We always called this Pasta Fazool also. My grandmother's recipe was basically the same as you have posted. My mom said that her family pretty much lived off of this dish when growing up during the depression. Beans were fairly plentiful and the pasta was homemade. My grandmother grew all the rest of the ingredients. I still make this 3-4 times a year with homemade bread.

Harry DeBari said...

Pasta e fagioli e sec, or "dry pasta with beans" was Americanized into pasta fazool...there are two types-one a soup, one a pasta. My mom's pasta fazool is not soupy, its pasta with beans and yes, Fazool!

Joe S. said...

Pasta Fajol has been the " go to " recipe in my family for generations. I have eaten this Italian comfort food all over the world but when I spotted your recipe it brought back memories of MY family's one of a kind ( lost with my Nana ) recipe. Now I have a VERY close rendition of my old family recipe thanks to you.

Unknown said...

When I was a child, I heard the grown ups talking about Pasta Fazool.
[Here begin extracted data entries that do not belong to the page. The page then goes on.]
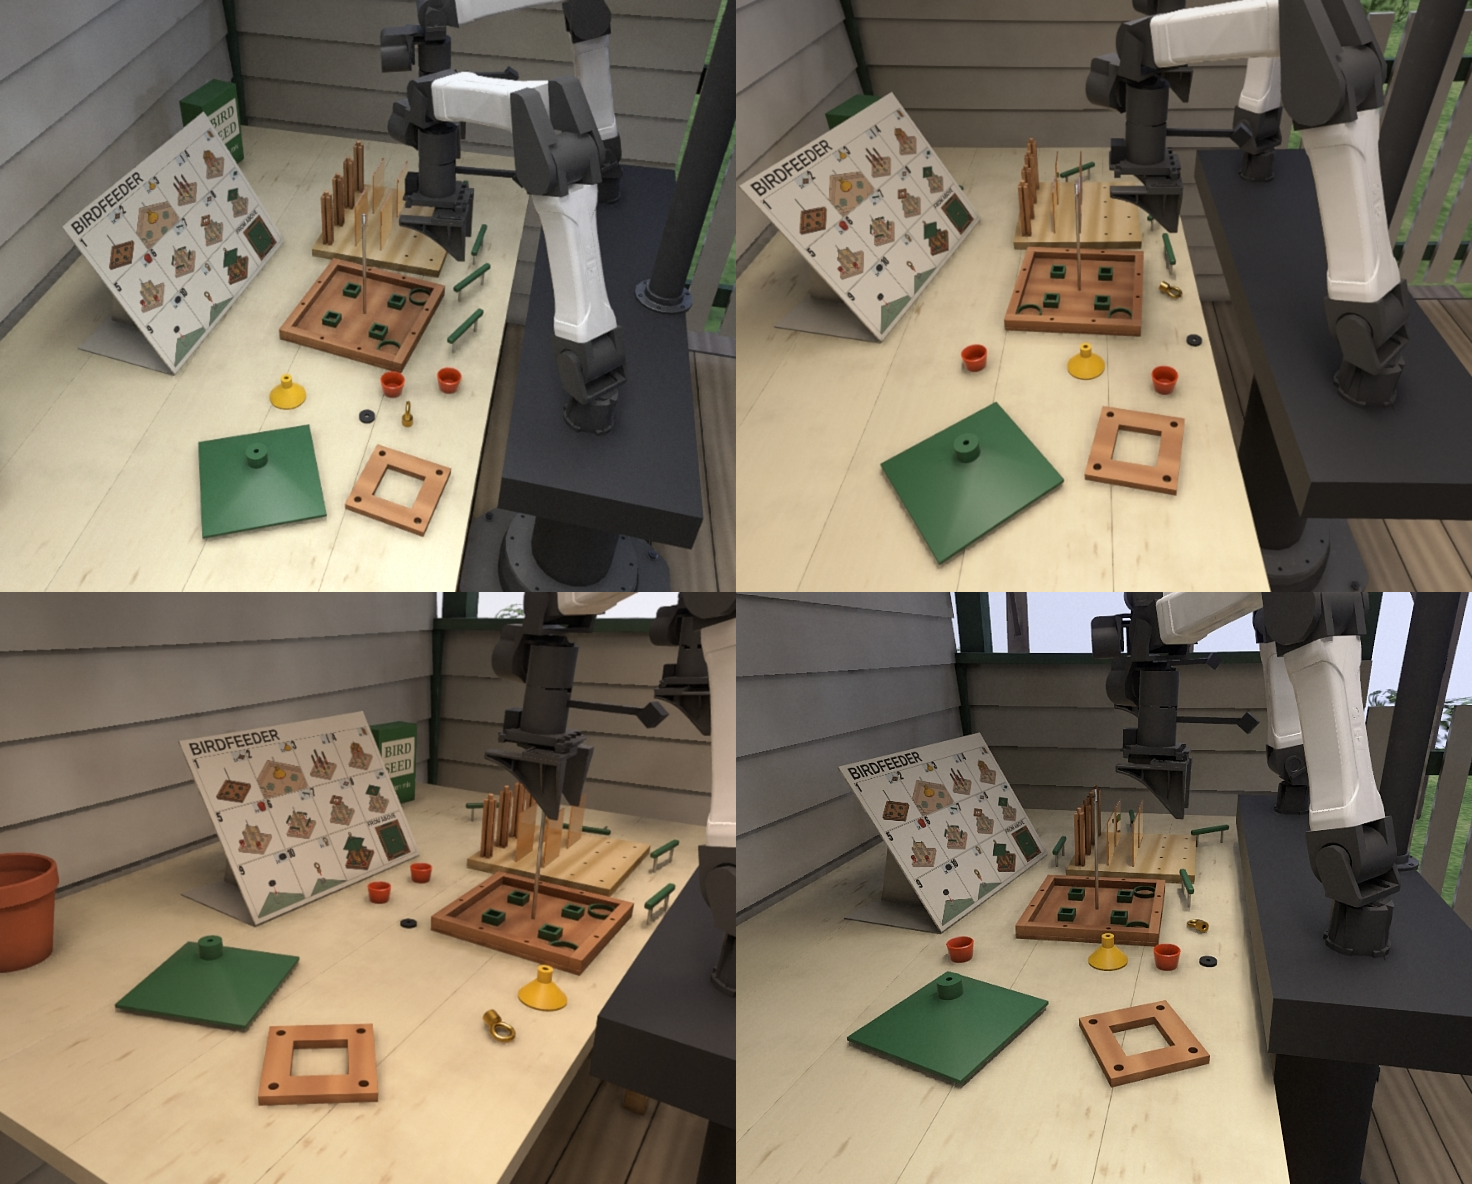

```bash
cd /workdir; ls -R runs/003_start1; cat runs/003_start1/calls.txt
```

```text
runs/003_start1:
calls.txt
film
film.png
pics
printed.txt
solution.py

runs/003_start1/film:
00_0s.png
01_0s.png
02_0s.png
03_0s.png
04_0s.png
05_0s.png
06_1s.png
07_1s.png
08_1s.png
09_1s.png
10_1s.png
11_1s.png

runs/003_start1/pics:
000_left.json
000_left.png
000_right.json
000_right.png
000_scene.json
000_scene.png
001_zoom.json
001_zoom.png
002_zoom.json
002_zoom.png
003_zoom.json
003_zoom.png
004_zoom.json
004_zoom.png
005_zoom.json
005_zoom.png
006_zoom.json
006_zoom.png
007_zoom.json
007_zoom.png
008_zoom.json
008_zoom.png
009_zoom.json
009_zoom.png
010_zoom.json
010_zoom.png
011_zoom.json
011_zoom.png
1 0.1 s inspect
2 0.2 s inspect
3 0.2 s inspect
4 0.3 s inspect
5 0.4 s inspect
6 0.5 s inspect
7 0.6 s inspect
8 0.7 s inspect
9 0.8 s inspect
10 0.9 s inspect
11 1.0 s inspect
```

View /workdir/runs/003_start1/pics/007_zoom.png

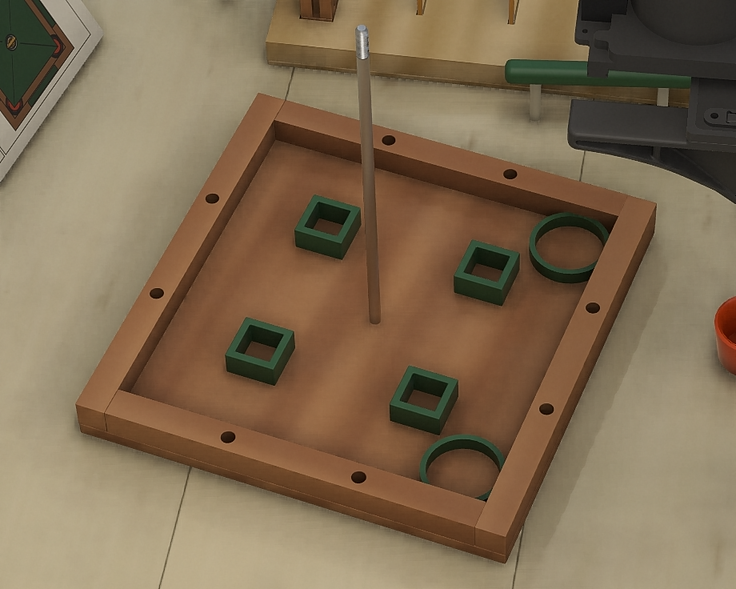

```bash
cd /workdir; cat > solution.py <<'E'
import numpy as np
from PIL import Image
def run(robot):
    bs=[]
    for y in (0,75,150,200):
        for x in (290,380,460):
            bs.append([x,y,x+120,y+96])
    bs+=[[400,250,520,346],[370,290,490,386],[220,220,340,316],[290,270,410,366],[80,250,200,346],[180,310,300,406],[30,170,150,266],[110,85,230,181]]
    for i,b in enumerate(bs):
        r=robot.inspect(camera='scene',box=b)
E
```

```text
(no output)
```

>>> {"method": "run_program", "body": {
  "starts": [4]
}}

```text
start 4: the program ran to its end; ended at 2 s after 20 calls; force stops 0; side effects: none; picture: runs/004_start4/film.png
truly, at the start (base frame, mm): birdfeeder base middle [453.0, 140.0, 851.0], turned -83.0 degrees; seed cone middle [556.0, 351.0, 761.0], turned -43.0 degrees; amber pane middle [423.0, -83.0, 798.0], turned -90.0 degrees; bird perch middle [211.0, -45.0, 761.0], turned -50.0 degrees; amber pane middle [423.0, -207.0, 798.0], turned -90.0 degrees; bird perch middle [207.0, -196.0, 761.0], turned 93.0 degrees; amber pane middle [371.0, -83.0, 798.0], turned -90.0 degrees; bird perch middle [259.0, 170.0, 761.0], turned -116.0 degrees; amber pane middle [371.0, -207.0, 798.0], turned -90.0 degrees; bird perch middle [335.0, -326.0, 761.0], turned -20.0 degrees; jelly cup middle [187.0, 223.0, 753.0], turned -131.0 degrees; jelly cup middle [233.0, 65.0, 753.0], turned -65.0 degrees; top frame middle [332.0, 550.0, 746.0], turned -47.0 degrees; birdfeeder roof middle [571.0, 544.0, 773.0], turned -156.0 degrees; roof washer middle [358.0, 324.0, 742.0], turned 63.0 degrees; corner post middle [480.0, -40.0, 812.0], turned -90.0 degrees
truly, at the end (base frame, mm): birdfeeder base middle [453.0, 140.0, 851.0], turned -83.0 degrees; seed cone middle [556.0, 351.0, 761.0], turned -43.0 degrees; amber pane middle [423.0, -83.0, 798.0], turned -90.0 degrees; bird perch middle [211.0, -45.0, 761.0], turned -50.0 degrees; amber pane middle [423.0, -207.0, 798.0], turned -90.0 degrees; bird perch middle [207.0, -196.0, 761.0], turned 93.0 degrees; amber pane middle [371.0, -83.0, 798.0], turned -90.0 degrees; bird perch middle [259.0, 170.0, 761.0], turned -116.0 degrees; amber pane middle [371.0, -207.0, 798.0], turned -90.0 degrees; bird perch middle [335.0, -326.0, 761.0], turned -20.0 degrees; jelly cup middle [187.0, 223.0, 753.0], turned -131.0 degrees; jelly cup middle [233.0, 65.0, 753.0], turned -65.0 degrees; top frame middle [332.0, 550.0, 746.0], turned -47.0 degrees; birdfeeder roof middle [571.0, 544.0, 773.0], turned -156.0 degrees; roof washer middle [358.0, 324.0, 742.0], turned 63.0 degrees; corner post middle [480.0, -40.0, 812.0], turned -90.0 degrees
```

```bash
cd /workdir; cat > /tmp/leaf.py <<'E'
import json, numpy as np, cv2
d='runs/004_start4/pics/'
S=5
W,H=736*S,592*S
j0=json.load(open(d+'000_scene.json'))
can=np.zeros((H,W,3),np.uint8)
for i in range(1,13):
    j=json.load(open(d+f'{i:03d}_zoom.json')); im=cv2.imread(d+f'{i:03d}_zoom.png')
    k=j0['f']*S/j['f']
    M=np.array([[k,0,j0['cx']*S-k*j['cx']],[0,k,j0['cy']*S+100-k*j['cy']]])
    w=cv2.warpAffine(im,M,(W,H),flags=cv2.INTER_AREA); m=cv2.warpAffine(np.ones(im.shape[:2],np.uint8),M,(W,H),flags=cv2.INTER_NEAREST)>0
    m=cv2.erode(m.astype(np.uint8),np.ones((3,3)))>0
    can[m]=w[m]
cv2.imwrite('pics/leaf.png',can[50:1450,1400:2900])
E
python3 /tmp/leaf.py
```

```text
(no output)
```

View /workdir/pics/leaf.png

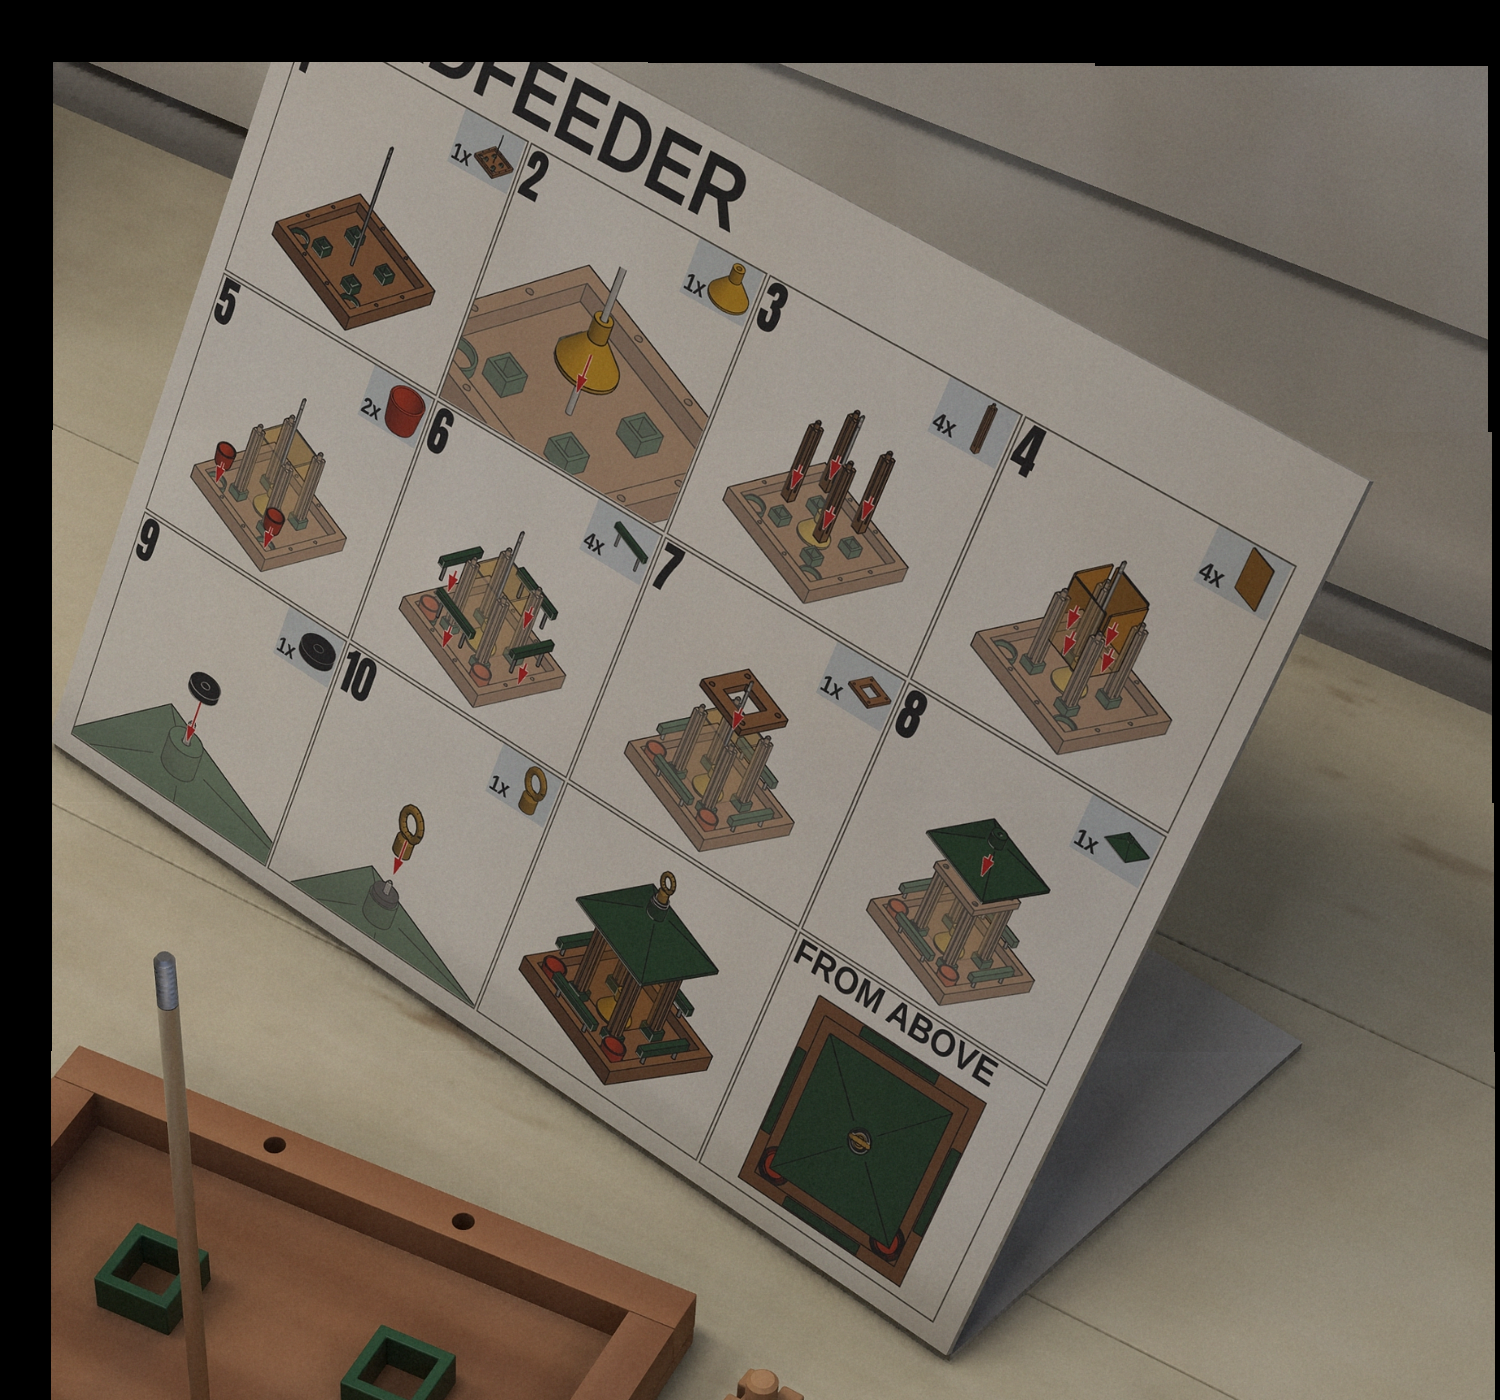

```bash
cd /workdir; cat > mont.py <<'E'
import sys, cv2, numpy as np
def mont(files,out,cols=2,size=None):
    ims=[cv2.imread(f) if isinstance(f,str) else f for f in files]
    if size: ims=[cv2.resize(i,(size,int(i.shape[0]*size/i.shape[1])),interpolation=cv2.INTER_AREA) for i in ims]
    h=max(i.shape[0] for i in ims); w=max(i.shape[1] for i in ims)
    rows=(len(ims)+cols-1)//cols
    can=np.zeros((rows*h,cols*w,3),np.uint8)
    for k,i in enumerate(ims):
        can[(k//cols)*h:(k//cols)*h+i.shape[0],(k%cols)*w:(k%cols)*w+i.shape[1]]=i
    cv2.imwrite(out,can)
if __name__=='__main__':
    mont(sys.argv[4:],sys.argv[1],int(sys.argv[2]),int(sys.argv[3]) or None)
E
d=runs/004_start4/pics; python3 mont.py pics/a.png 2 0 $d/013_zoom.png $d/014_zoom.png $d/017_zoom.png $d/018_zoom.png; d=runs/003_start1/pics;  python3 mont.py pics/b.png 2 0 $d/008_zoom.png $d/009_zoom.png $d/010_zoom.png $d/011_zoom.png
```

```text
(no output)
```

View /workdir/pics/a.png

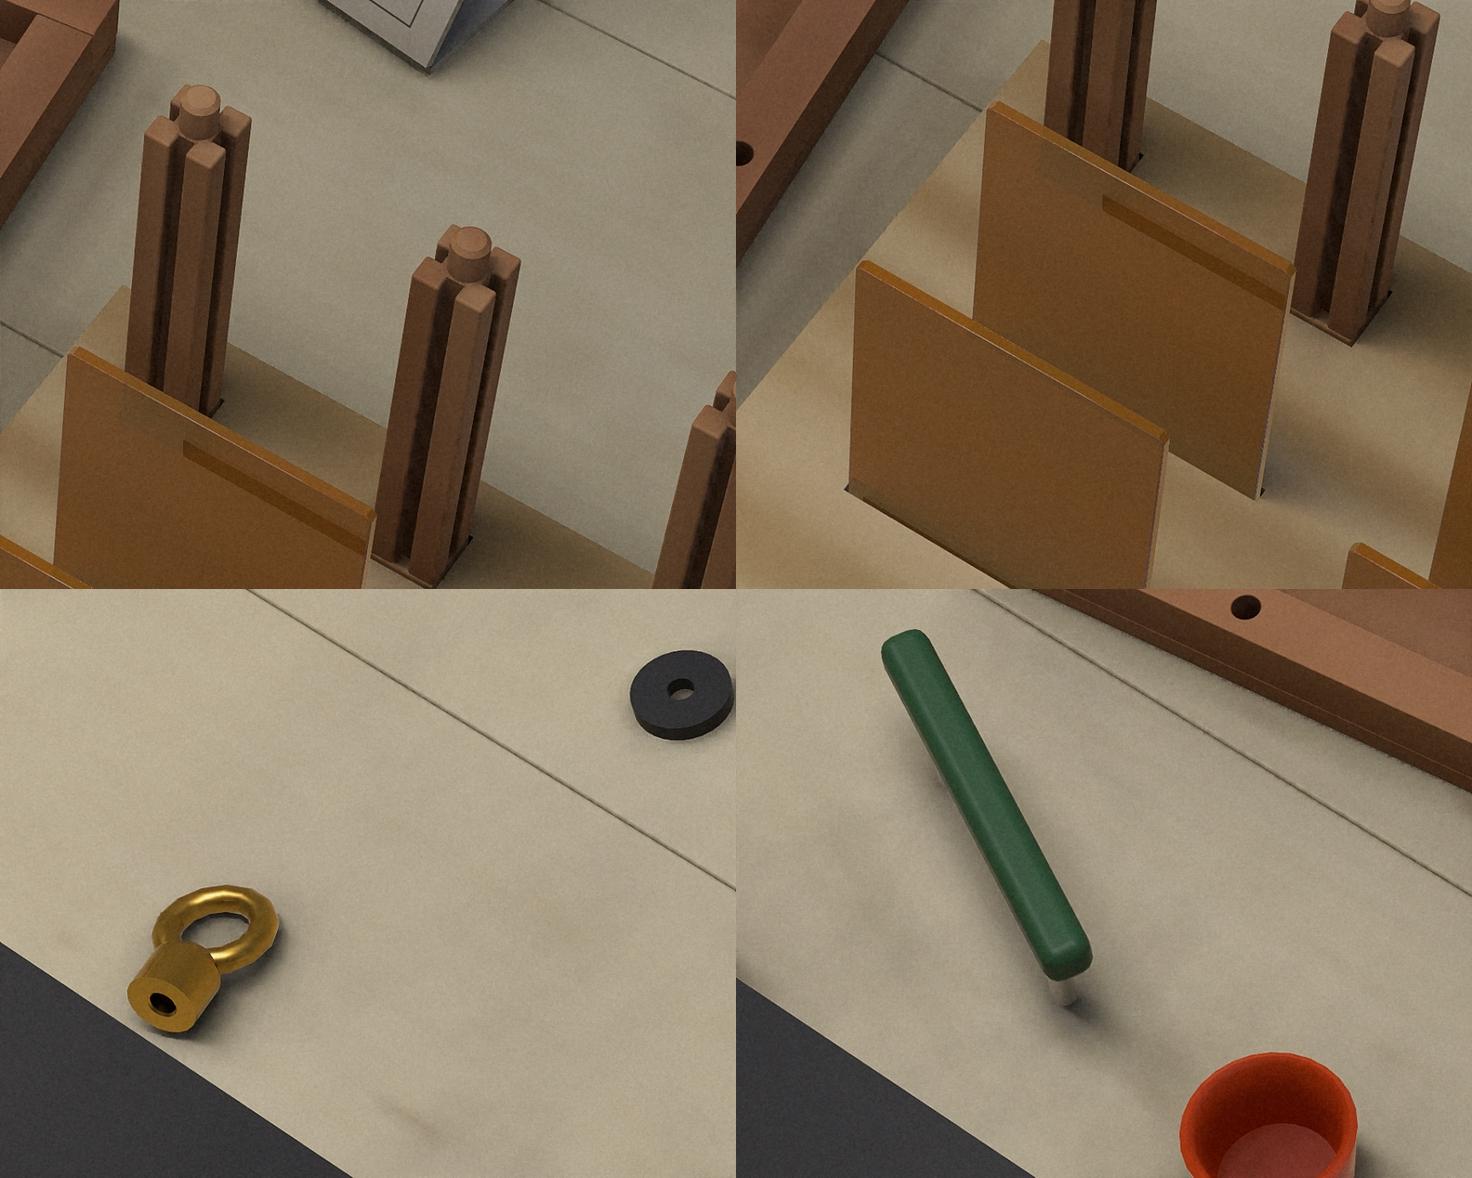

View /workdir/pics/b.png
I thought it was a curse word so went around saying it. I thought it was great that I could swear and get away with it!!! One day when I said it, Mom replied with "You want some?". I said 'Yeah. Make me some.". I thought it meant s**t so I couldn't wait to see how she made it! LOL!
She made the best stuff I ever tasted!
I moved far away from Mom and every time she would visit, she would make a batch for me!
Mom has been gone 20 years now. My biggest regret is I did not get her recipe for it.
I am going to try yours since it has most of the stuff I remember in it.